Does every first name have Census demographic data?
No. The public Census first-name release only includes names that met the Bureau's publication rules, so many rarer names in the SSA files have no Census demographic snapshot. When that happens, the SSA trend, gender history, and state sections still appear, but the 2020 Census demographic sections are omitted.
What does the SSA popularity chart show?
The chart tracks births, not the number of people alive with the name today. Each point shows how many babies were given the name Acencion in that year. That makes it useful for spotting when the name rose, peaked, or faded.
Is Acencion a male name?
Yes, 100.0% of people registered as Acencion in the SSA data are male. You can see the full per-sex comparison in the gender distribution section above, which includes the latest year rank, birth count, and peak year for each sex.
Is Acencion still being used today?
Yes. The SSA still recorded Acencion in 2024, and the page above shows its latest-year rank where available. A name can be well past its peak and still remain in steady use, especially if it built up a large population over earlier decades.
Why can a name have a lot of living bearers even if it is not trendy now?
Because living-bearer counts and current baby-name popularity measure different things. A name like Acencion can build up a very large population over many decades, even if fewer parents are choosing it now than they did at its peak.
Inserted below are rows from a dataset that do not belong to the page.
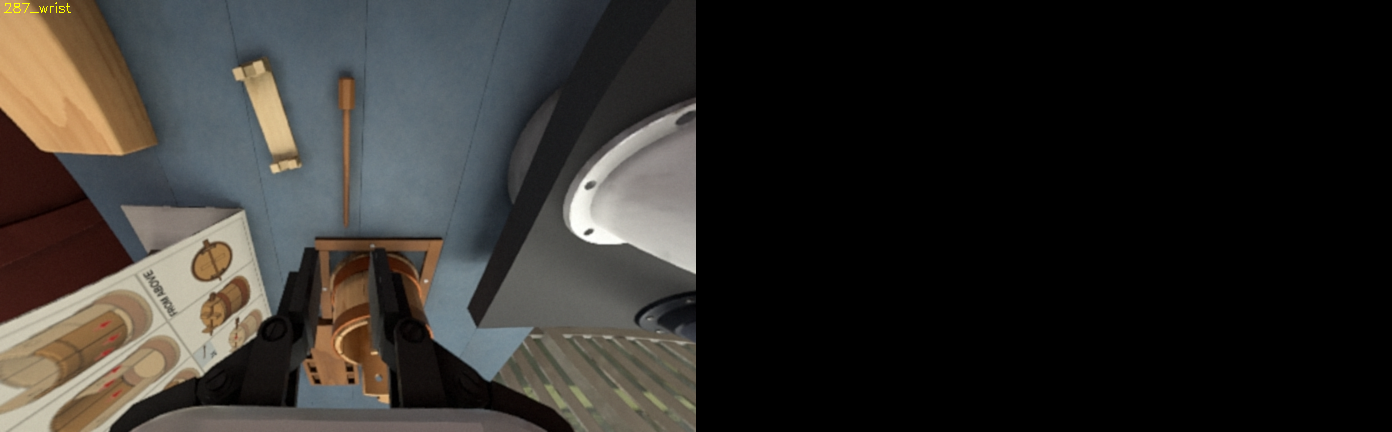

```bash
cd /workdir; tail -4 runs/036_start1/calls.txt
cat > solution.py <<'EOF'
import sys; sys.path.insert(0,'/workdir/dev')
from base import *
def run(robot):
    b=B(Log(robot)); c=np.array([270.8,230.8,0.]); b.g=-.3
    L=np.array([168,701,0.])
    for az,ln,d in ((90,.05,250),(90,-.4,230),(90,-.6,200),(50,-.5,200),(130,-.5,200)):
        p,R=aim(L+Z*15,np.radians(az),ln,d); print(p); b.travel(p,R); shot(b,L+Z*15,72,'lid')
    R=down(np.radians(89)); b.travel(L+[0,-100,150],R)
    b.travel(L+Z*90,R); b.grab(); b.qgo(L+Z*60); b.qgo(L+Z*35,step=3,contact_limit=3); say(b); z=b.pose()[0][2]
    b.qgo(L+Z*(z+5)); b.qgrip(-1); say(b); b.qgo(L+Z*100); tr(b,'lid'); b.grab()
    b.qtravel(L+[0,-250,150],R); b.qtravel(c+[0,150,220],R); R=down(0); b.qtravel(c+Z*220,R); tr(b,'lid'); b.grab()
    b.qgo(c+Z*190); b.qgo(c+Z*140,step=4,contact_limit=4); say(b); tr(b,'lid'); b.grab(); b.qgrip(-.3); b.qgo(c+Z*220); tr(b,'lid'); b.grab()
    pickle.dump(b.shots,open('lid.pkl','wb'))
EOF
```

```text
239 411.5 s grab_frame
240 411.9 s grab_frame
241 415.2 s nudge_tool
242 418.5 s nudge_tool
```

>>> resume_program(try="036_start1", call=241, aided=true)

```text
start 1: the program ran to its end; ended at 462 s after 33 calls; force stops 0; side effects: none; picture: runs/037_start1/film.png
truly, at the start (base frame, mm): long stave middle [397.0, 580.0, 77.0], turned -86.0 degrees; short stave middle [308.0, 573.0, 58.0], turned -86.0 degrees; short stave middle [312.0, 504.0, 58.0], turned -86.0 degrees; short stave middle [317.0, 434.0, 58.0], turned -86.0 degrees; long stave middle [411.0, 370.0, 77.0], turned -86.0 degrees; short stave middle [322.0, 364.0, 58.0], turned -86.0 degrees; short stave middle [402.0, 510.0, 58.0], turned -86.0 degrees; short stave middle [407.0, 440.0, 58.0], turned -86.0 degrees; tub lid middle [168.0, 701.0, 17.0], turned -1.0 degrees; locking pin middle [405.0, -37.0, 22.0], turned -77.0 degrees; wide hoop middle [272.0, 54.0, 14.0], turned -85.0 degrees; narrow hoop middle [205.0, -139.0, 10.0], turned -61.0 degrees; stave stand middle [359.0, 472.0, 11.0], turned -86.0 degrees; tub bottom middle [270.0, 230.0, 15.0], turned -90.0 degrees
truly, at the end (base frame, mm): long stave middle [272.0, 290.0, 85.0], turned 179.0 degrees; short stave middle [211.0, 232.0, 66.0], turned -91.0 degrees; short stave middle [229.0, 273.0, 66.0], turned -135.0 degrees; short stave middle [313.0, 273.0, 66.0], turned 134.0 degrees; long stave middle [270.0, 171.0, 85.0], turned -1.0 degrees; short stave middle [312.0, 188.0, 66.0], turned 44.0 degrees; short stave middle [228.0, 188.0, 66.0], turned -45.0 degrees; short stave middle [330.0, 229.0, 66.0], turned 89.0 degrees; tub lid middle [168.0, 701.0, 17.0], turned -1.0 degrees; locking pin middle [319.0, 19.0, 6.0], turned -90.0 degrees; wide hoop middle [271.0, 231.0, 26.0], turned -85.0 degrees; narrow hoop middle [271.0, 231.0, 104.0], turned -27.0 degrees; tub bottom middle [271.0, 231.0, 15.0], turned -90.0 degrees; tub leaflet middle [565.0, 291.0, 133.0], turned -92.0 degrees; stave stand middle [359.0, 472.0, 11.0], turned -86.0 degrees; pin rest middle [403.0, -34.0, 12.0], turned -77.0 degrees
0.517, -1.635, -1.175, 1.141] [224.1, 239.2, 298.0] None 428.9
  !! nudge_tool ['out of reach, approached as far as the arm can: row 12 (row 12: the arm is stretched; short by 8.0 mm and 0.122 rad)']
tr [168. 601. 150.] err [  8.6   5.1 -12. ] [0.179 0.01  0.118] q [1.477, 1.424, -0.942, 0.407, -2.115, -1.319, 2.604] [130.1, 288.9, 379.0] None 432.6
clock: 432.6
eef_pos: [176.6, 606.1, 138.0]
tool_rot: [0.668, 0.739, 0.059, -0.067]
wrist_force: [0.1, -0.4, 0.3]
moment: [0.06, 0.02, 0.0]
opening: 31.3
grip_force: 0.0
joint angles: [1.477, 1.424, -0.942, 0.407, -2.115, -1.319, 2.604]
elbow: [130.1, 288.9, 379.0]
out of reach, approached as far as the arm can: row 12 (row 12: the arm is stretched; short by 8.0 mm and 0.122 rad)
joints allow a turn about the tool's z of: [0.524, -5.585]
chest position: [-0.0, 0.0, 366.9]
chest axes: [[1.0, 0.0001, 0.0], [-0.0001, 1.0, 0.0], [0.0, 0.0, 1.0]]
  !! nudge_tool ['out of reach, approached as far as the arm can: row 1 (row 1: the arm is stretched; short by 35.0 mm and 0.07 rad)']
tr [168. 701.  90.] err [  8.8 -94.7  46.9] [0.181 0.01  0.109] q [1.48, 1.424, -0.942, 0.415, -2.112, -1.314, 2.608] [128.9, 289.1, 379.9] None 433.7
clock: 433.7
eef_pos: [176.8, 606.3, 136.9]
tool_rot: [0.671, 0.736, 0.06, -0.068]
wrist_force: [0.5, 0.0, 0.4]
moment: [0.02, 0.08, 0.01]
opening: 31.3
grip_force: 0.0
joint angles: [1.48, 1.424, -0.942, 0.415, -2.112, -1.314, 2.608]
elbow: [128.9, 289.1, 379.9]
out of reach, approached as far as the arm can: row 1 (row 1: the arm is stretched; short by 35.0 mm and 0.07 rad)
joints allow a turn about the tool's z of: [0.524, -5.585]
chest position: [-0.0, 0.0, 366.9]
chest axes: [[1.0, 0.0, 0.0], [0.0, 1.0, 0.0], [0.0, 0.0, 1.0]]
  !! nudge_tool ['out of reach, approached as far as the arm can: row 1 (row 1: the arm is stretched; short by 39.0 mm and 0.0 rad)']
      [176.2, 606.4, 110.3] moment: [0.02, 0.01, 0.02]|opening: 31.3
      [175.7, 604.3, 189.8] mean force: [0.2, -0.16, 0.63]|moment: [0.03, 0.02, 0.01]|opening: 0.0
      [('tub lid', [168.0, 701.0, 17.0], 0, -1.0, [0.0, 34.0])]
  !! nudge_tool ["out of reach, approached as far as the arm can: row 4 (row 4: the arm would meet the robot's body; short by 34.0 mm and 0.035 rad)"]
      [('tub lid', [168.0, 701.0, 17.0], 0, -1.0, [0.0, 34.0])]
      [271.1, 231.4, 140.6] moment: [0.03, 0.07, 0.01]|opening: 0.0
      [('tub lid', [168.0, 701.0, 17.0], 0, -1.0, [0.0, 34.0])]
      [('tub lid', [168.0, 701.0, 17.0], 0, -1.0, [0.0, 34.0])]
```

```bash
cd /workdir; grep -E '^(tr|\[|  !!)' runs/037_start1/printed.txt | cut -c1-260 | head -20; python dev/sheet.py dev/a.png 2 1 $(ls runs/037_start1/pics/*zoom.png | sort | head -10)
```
Where does this data come from?
First-name figures come from the Social Security Administration's national baby name files, which cover every name on a birth certificate from 1880 to 2024. Living-bearer estimates layer in CDC actuarial life tables broken out by sex to account for mortality. The population baseline (342,754,338) is the Census Bureau's latest national estimate. You can read the full calculation on our methodology page.
How many people have Acencion as a first name?
HowManyOfMe.org, our sister site, answers that with the living-bearer count in one glance.